[Rencontre] La dernière déportée de Cluny décorée – Mathieu Auduc

Mme_Grandjean
Crédit photo : Annie Dufy

Simone Grandjean est une dame âgée de 90 ans. Assise dans un fauteuil roulant toute la journée, elle vit dans une résidence pour personnes du troisième âge nichée au coeur de Lyon. Ce dimanche 18 octobre 2015, j’ai eu l’honneur d’être convié à sa décoration et de converser avec elle. Comme toutes les personnes de son âge, Simone Grandjean parle avec difficulté, elle est aidée par une amie proche, une femme dévouée qui prend soin d’elle, et depuis quelque temps ses sorties sont plus rares.  Mais Simone à la différence de beaucoup n’a rien perdu de la flamme qui l’anime et qui lui a permis de survivre à l’une des périodes les plus noires de l’histoire de l’humanité. En effet,  à 19 ans à peine, elle fut victime de l’un des engrenages les plus barbares du XXe siècle : elle fut déportée en camp de concentration.

À l’époque jeune habitante de Cluny, elle est arrêtée avec sa mère pour faits de résistance en février 1944. Son père est arrêté dans la même journée à seulement quelques heures d’intervalle.
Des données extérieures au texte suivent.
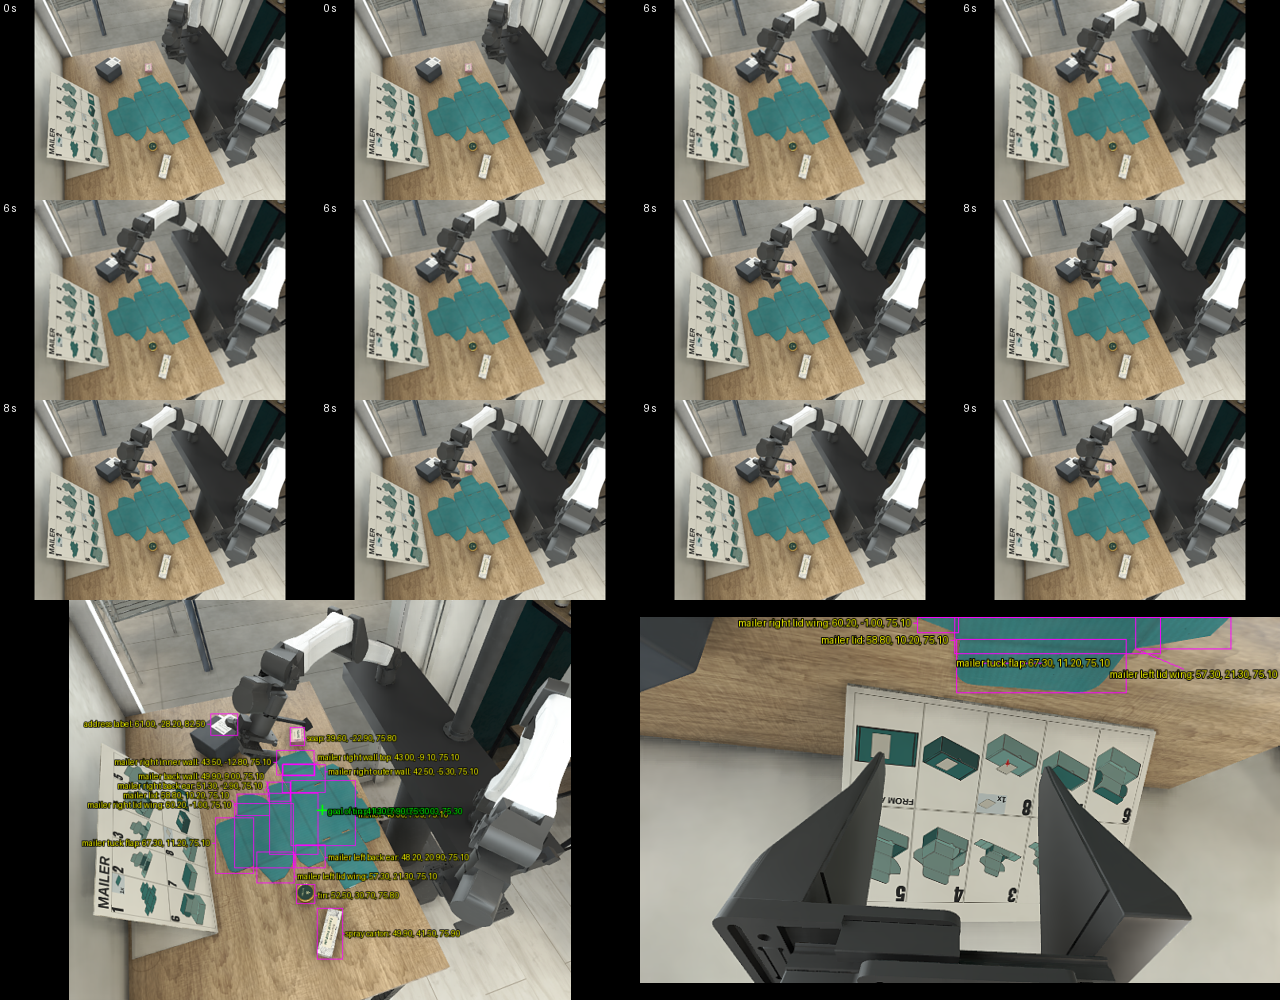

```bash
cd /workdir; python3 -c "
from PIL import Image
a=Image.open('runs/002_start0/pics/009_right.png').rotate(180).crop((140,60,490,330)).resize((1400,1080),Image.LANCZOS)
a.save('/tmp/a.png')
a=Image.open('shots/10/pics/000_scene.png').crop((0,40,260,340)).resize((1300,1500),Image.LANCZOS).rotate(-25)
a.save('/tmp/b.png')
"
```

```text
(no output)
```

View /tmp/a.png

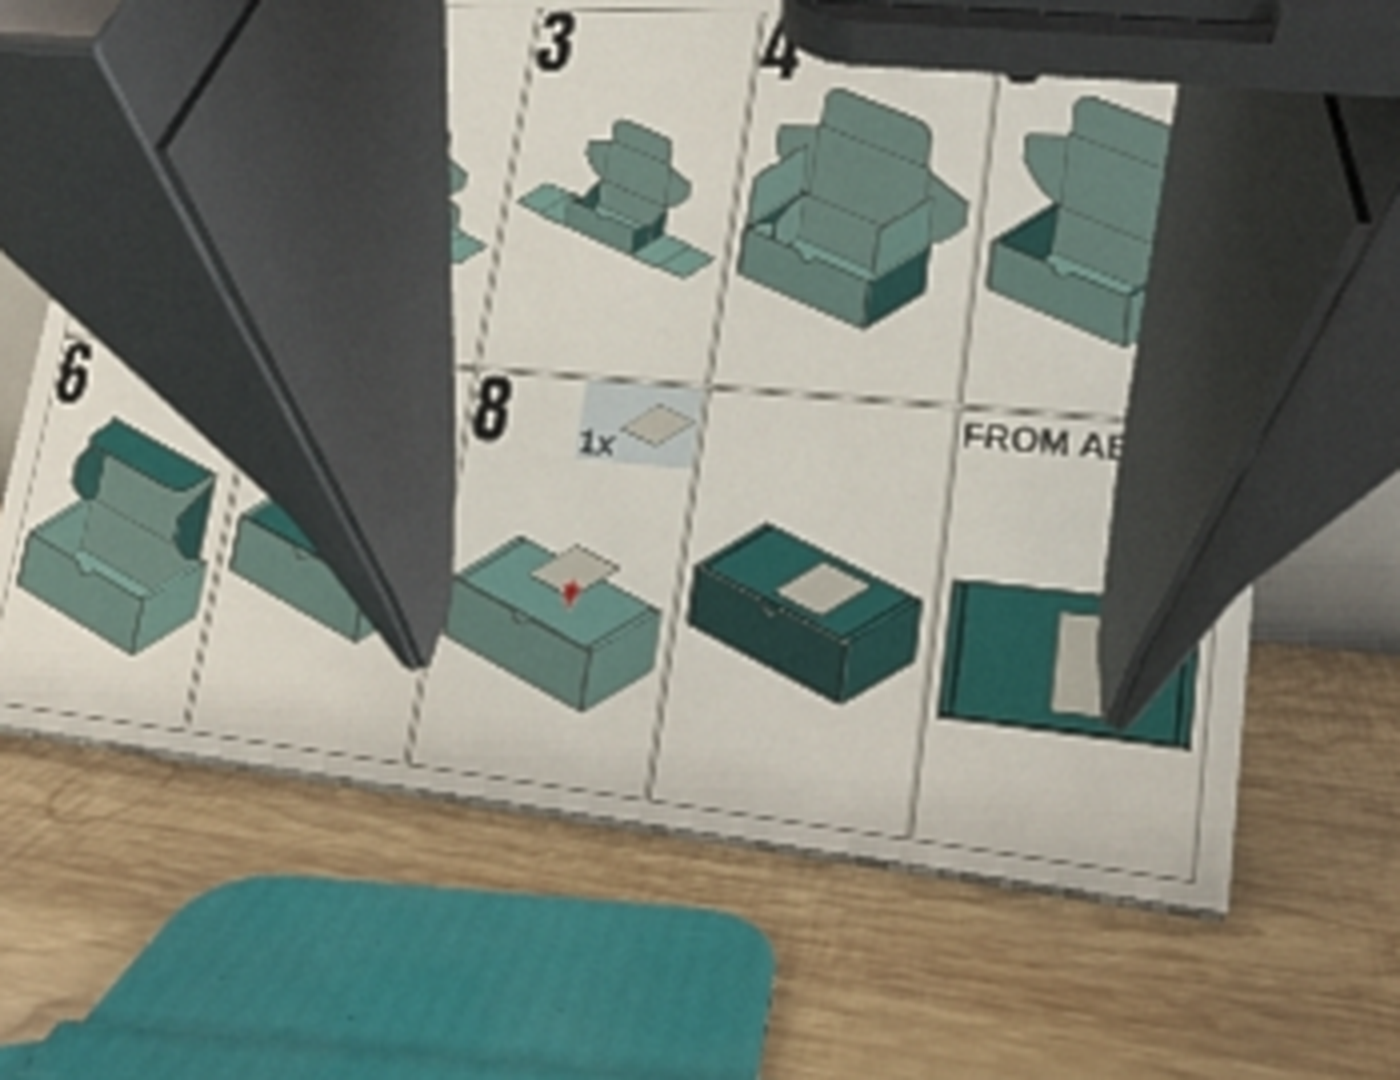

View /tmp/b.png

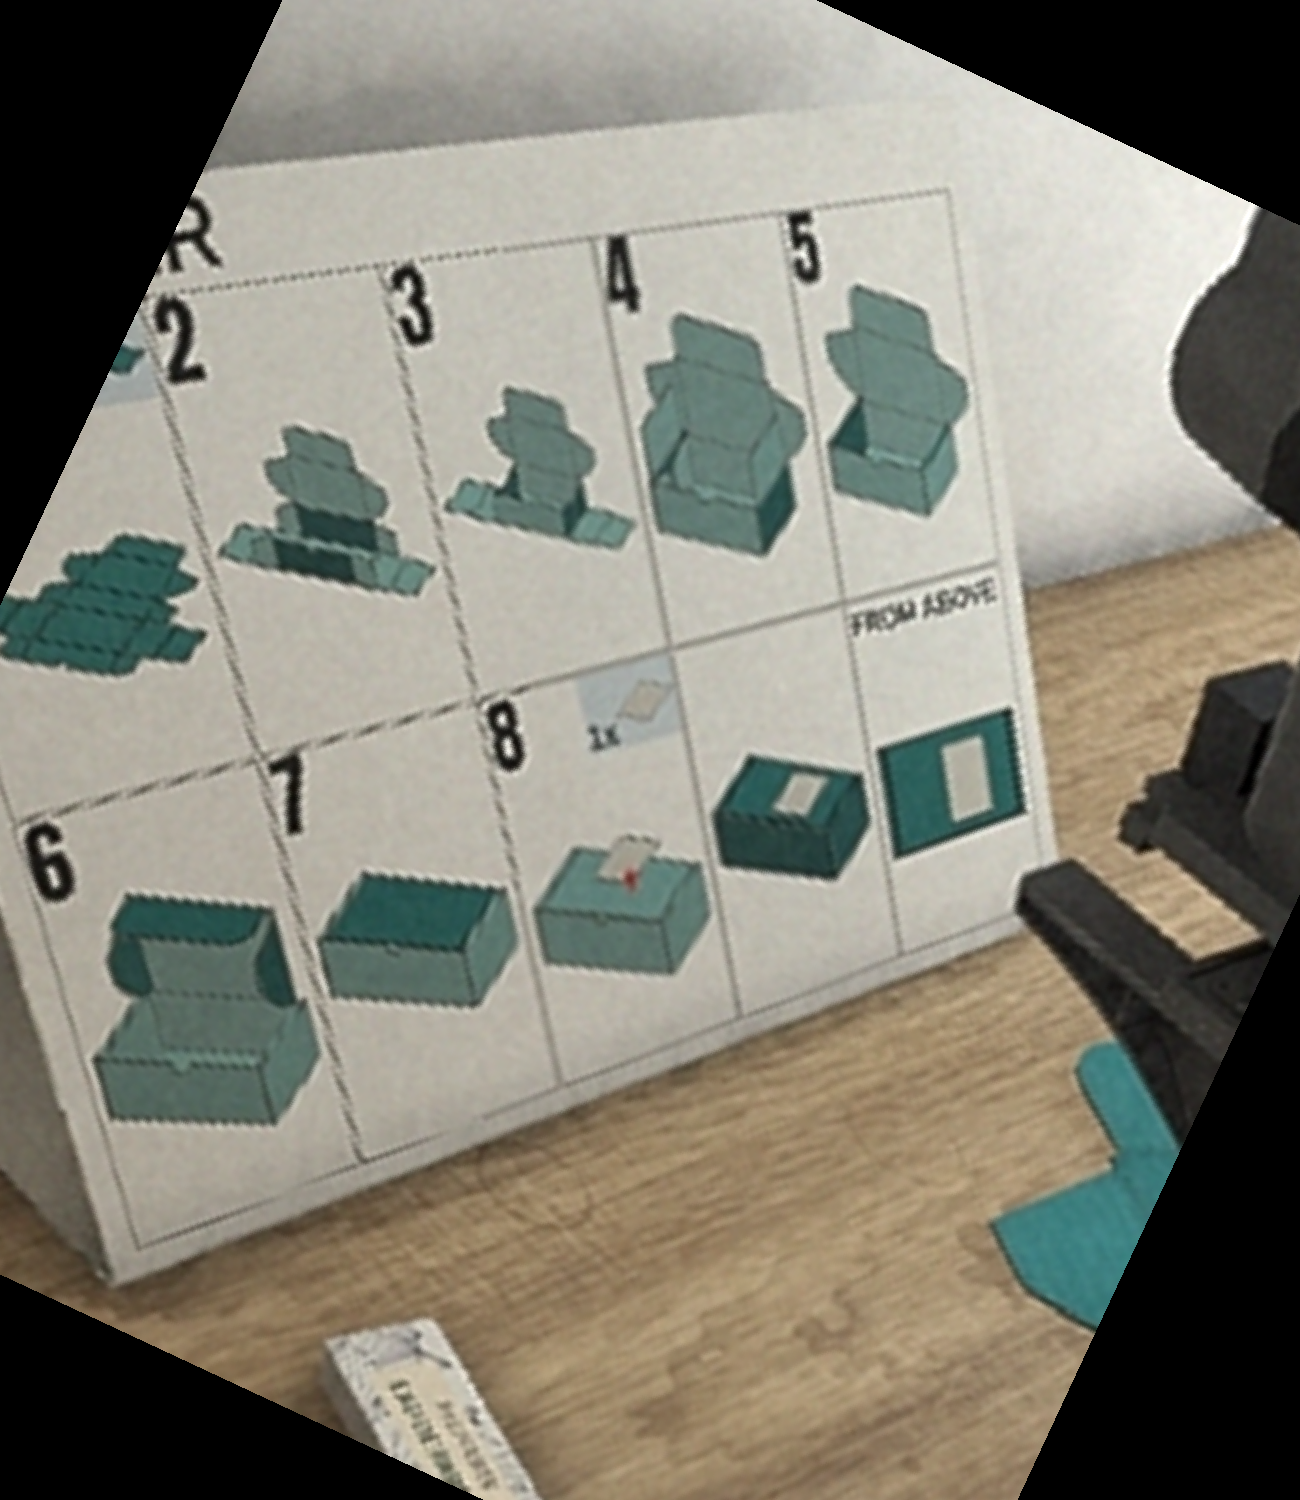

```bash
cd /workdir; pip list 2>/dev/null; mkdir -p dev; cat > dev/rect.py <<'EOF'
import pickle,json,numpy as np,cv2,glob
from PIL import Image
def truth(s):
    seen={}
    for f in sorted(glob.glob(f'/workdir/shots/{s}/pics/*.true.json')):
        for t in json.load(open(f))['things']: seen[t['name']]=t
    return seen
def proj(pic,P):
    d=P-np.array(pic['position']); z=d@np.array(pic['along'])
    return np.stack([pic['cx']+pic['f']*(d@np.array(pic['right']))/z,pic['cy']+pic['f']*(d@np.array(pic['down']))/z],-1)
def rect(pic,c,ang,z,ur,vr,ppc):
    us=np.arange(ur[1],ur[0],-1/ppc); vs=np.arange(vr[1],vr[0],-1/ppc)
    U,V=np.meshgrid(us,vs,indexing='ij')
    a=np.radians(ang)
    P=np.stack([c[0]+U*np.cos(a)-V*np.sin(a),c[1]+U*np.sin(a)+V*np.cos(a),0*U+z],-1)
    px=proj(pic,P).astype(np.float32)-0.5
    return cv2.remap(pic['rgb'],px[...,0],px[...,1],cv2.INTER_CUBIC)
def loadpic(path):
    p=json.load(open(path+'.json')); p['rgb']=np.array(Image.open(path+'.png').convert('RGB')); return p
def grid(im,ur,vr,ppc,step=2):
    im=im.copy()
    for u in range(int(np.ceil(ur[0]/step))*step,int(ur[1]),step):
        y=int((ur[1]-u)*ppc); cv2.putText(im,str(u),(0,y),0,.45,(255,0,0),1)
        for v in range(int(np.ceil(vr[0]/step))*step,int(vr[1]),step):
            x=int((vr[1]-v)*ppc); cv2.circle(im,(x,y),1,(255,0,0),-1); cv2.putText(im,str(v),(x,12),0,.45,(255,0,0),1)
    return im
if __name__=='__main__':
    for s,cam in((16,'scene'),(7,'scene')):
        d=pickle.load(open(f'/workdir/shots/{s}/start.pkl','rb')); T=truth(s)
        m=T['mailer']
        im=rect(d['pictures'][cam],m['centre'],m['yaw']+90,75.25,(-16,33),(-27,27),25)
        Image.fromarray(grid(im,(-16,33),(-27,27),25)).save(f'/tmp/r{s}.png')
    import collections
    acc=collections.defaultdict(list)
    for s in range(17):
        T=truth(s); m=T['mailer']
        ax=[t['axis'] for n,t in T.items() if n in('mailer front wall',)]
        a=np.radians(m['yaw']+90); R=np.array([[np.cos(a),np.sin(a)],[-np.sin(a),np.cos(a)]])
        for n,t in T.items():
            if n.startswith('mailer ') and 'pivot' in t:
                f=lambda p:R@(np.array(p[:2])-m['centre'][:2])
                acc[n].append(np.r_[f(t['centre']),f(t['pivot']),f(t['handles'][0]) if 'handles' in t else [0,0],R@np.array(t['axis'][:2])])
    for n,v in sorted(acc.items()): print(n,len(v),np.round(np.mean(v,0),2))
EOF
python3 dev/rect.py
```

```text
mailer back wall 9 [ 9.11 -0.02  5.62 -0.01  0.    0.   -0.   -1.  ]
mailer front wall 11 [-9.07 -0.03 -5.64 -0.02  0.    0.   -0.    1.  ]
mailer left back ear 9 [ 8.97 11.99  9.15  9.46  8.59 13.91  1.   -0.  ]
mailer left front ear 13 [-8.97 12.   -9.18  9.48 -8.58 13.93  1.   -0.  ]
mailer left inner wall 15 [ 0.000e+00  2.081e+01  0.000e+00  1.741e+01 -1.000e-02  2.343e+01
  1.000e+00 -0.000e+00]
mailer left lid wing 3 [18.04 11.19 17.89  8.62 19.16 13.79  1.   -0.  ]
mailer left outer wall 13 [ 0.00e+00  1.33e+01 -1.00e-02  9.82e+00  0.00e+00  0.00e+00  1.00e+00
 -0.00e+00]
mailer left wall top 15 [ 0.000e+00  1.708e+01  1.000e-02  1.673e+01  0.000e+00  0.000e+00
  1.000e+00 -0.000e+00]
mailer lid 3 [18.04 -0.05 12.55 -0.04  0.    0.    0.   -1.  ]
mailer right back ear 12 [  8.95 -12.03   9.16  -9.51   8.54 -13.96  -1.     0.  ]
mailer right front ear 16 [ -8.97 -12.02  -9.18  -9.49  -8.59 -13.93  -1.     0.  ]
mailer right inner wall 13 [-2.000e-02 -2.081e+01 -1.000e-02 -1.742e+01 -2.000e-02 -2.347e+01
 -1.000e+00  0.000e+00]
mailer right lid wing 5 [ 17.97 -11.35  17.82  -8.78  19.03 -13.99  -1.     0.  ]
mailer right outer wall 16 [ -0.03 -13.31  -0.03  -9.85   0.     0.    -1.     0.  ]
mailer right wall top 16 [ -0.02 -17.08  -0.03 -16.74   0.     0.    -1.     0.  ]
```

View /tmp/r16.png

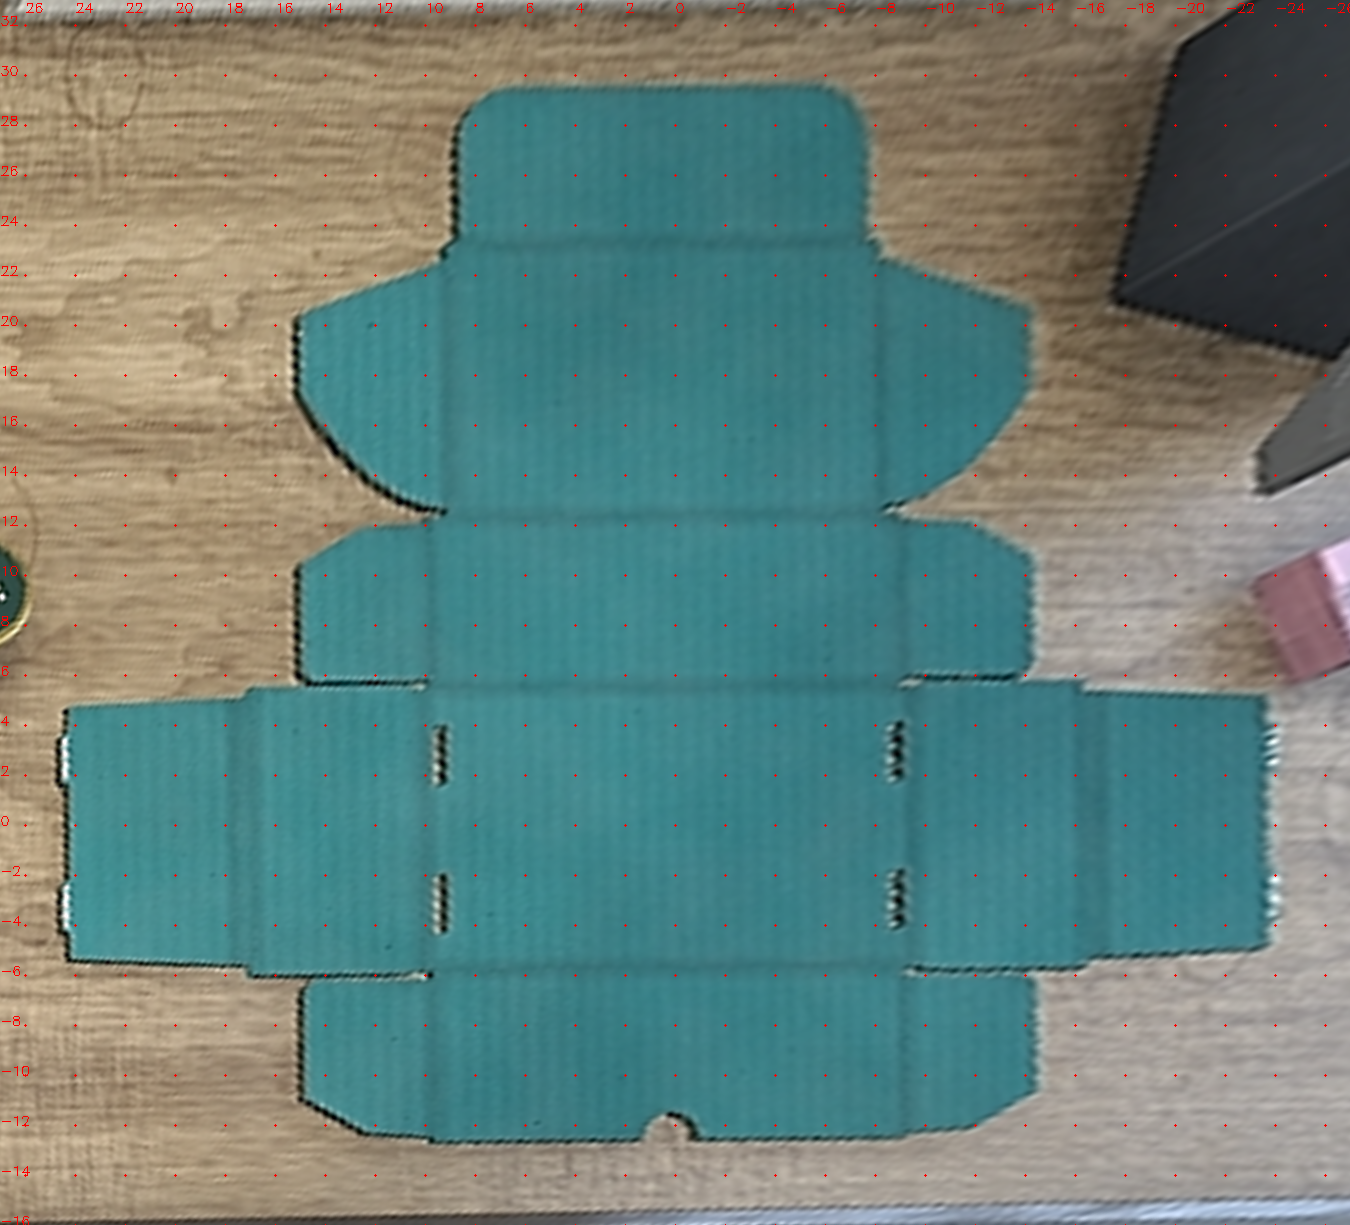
Elle est ensuite emmenée dans la prison de Montluc, un fort atroce où se déroulent tortures et exécutions, et où elle partage avec sept autres détenues une cellule exiguë de 1 m 80 sur 2 m 50. Elle se souvient non sans émotion combien les conditions de vie y étaient dures : « On n’avait pas d’eau, rien pour préserver l’intimité, il y avait tellement peu de place qu’on devait dormir assises, la tête sur les genoux ». Mais ce lieu sinistre n’est qu’une simple étape dans son voyage infernal : 10 jours seulement après son arrestation à Cluny, elle part pour Romainville. Elle est tout d’abord déportée au camp de Ravensbrück  puis à Mathausen où elle retrouve sa mère.

Le 29 avril 1945, soit plus d’un an après son arrestation et son internement, le camp de Mathausen est libéré et elle est rapatriée, par le biais de la Croix Rouge internationale, en Suisse puis en France.

Son état de santé est terriblement dégradé comme celui de tous les survivants de l’horreur à leur retour. Néanmoins, elle réussit à se reconstruire malgré la perte de son père, gazé à son arrivée au camp à cause de sa faiblesse physique, et celle de celui qu’elle appelle son « grand amour ». Et lorsque qu’on lui demande ce qui lui a permis de tenir et de se reconstruire elle répond avec une voix emprunte d’émotion « j’ai pu tenir grâce à des amis solides, des amis qui ne se sont pas dérobés ».  De ses amis, beaucoup s’en sont allés mais ceux qui restent étaient présents ce dimanche pour ce jour si important. La Légion d’honneur lui a été remise et j’ai eu l’honneur et l’immense plaisir d’avoir été convié pour y assister. C’est René Pernot, ancien déporté lui même décoré, qui le lui a décernée, accompagnée de la phrase consacrée « au nom du président de la République et des pouvoirs qui me sont conférés,  je vous fais chevalier de la Légion d’honneur ».

Une médaille ô combien méritée au vu de l’horreur que Simone Grandjean a connue mais aussi et surtout au vu de son engagement pour la transmission de la mémoire. En effet, elle intervenait régulièrement auprès des écoles et des étudiants jusqu’à l’année dernière pour raconter et transmettre son histoire, pour éduquer les valeurs que cette folle époque avait renversées : la justice, la tolérance et le respect de l’Autre. Un travail de la mémoire qui est essentiel, vital même, si l’on veut que les générations futures, ma génération comprise, grandissent et vivent avec l’idée que la guerre et la violence sont les aspects les plus abjects et les plus repoussants de la condition humaine. Une idée qui -comme en témoignent les événements actuels- est encore loin d’être commune.